Benedetto should have learned that by watching his parents—and their sensationalized deaths. Instead, he’d had to figure it out the hard way.

“Everyone agrees that my second wife was a rebound,” he said as if he was narrating a documentary of his own life. “Or possibly she was the mistress I’d kept before, during, and after my first marriage.”

He waited for Angelina to ask him which it was, but she didn’t. Maybe she didn’t want to know. And he doubted she would want to know the truth about the understanding he and Carlota had always had. Or how his second marriage had been fueled by guilt and rage because of it.

Benedetto knew his own story backward and forward and still he got stuck in the darkest part of it. In the man he’d allowed himself to become. A man much more like his detestable father than he’d ever imagined he could become.

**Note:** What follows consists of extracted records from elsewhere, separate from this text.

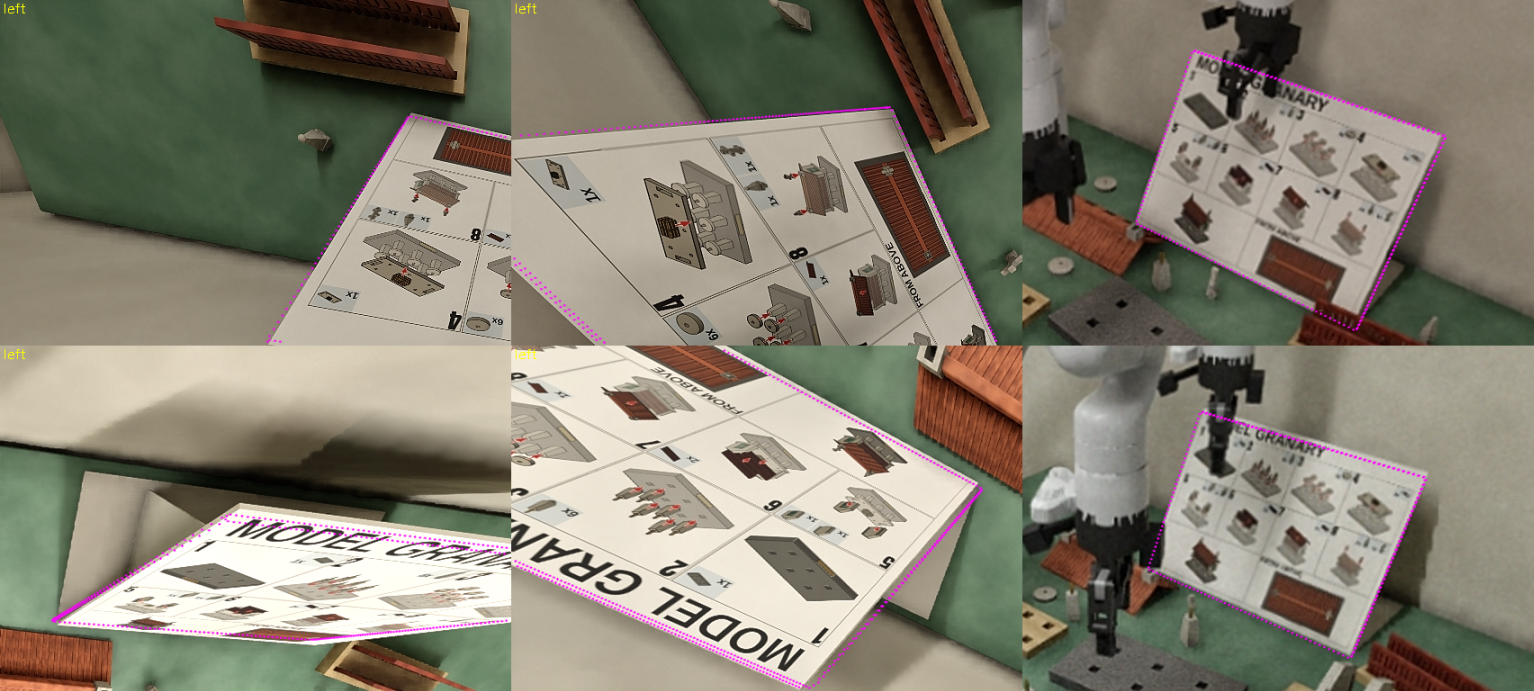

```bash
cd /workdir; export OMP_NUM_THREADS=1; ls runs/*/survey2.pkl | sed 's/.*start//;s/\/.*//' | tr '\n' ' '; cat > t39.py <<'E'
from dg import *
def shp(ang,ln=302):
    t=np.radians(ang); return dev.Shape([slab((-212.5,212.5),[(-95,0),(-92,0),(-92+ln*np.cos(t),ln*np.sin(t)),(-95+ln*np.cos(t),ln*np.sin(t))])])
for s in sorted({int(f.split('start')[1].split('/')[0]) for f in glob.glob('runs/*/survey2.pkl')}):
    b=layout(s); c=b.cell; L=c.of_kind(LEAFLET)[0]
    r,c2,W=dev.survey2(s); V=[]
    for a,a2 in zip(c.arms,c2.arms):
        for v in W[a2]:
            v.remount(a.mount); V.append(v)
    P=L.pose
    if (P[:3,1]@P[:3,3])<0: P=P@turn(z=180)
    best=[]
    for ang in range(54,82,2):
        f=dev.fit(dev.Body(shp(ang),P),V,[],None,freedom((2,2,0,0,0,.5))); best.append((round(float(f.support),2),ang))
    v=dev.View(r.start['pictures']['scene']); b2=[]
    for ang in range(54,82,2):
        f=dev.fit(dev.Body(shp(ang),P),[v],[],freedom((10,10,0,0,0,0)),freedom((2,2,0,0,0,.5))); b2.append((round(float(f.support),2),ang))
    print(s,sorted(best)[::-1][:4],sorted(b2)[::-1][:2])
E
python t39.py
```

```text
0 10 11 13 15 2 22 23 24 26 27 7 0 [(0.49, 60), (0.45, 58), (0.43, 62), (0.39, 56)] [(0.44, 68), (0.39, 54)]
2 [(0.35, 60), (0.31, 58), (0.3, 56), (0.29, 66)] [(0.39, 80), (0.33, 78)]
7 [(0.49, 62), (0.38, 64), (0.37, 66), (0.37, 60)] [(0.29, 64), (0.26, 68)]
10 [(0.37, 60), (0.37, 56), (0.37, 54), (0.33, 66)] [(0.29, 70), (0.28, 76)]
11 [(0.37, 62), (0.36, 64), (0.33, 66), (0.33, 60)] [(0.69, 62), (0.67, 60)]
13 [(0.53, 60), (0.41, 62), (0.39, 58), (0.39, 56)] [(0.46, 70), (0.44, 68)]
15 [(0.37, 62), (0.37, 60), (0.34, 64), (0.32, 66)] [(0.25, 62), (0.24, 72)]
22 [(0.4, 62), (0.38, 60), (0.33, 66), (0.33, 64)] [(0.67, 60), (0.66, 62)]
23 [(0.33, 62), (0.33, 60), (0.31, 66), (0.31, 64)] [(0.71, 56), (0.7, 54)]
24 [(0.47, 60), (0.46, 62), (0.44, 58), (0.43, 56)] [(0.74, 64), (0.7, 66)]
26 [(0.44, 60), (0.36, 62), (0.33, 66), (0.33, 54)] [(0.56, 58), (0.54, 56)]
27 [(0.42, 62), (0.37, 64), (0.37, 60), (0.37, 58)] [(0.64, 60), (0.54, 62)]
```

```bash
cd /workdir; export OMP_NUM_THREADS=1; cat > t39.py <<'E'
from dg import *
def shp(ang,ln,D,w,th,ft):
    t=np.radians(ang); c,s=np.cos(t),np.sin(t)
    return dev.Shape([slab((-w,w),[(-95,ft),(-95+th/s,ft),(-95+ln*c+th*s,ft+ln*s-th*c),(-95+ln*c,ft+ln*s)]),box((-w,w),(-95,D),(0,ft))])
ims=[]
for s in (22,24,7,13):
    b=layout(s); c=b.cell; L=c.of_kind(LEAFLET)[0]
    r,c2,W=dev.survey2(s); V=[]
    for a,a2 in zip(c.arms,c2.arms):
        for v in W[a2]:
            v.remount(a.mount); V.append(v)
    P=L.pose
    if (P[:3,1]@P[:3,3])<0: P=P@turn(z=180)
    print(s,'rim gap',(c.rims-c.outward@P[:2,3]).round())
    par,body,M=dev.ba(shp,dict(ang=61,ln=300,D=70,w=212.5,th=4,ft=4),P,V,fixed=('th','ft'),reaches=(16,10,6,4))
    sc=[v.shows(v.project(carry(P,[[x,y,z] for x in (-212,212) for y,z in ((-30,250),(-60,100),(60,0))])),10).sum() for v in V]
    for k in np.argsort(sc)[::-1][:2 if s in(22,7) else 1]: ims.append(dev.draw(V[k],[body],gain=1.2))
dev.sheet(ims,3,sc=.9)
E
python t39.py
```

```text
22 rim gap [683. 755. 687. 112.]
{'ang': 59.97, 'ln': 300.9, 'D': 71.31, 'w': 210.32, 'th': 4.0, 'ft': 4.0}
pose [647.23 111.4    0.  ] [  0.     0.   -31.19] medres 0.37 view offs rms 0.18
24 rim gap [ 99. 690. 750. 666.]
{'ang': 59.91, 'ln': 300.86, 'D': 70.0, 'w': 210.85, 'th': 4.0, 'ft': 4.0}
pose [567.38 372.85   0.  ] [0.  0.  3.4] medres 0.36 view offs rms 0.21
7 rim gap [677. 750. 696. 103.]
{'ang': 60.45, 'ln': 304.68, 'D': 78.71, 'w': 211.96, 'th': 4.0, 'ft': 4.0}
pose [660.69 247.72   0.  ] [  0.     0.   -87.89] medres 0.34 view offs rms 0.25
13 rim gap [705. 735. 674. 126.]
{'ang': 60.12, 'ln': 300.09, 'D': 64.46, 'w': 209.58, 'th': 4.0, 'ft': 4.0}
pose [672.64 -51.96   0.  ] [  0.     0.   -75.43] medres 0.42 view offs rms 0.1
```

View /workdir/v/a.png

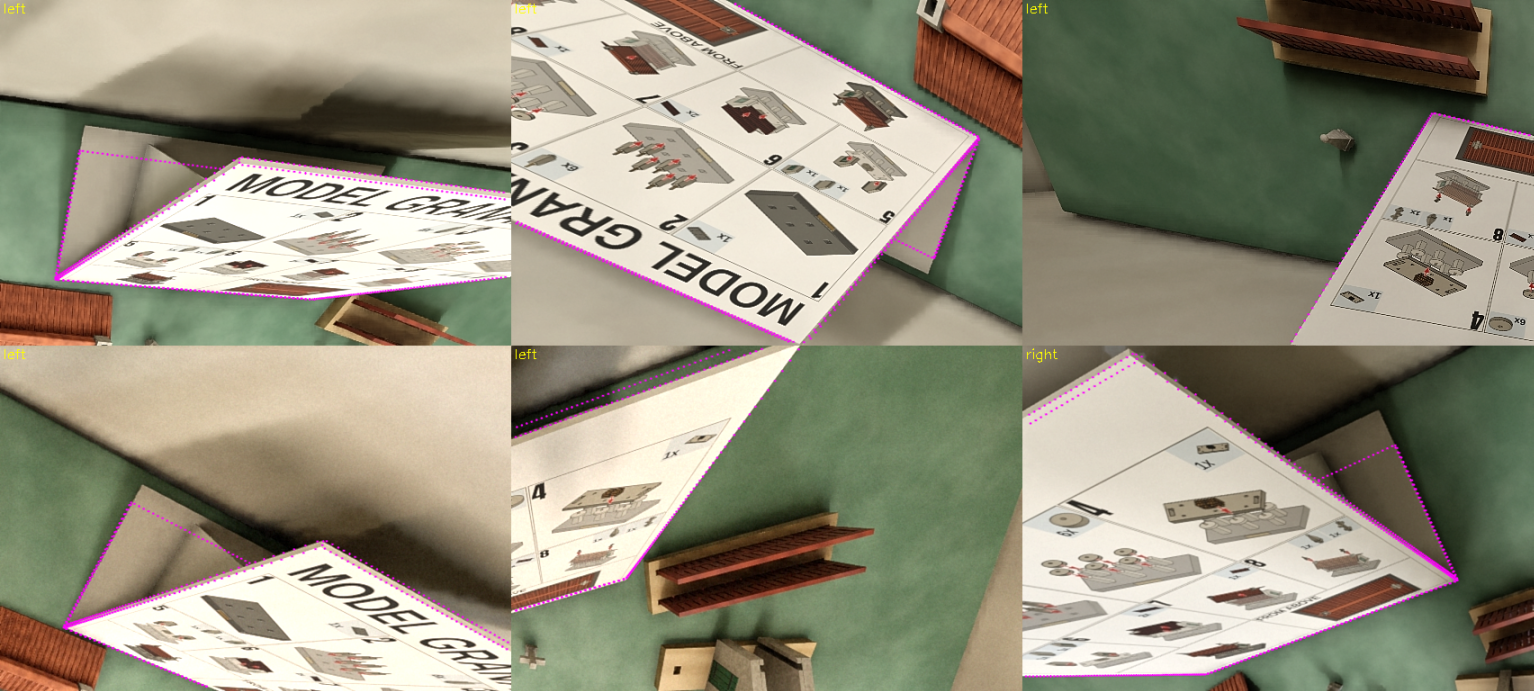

When Angelina did not ask, he pushed on, his voice gritty. “Her name was Sylvia Toluca. She was an actress of some renown, at least in this country, and a disgrace to the Franceschi bloodline. But then, as most have speculated, that was likely her primary appeal. Alas, she went overboard on a stormy night in the Aegean after a well-documented row with yours truly and her body was never found.”

“Sylvia,” his new wife said. She cleared her throat. “And I find I cannot quite imagine you actually...rowing. With anyone.”

Benedetto detached himself from the wall and began to prowl toward her. His Angelina in that enormous white gown that bloomed around her like a cloud, with those dark pearls around her neck and eyes so blue they made the Italian sky seem dull by comparison.

“I was much younger then,” he told her, his voice a low growl. “I had very little control.”

He watched her swallow as if her throat hurt. “Not like now.”

“Nothing like now,” he agreed.

She swayed slightly on her feet, but straightened, still meeting his gaze. “I believe we’re up to number three.”

“Monique LeClair, Catherine DeWitt, Laura Seymour.” Angelina whispered an echo of each of their names as he closed the distance between them. “All heiresses in one degree or another, like you. There were varying lengths of courtship, but yes, I brought each of them here once we married. All lasted less than three months. All disappeared, presumed dead, though no charges were ever brought against me.”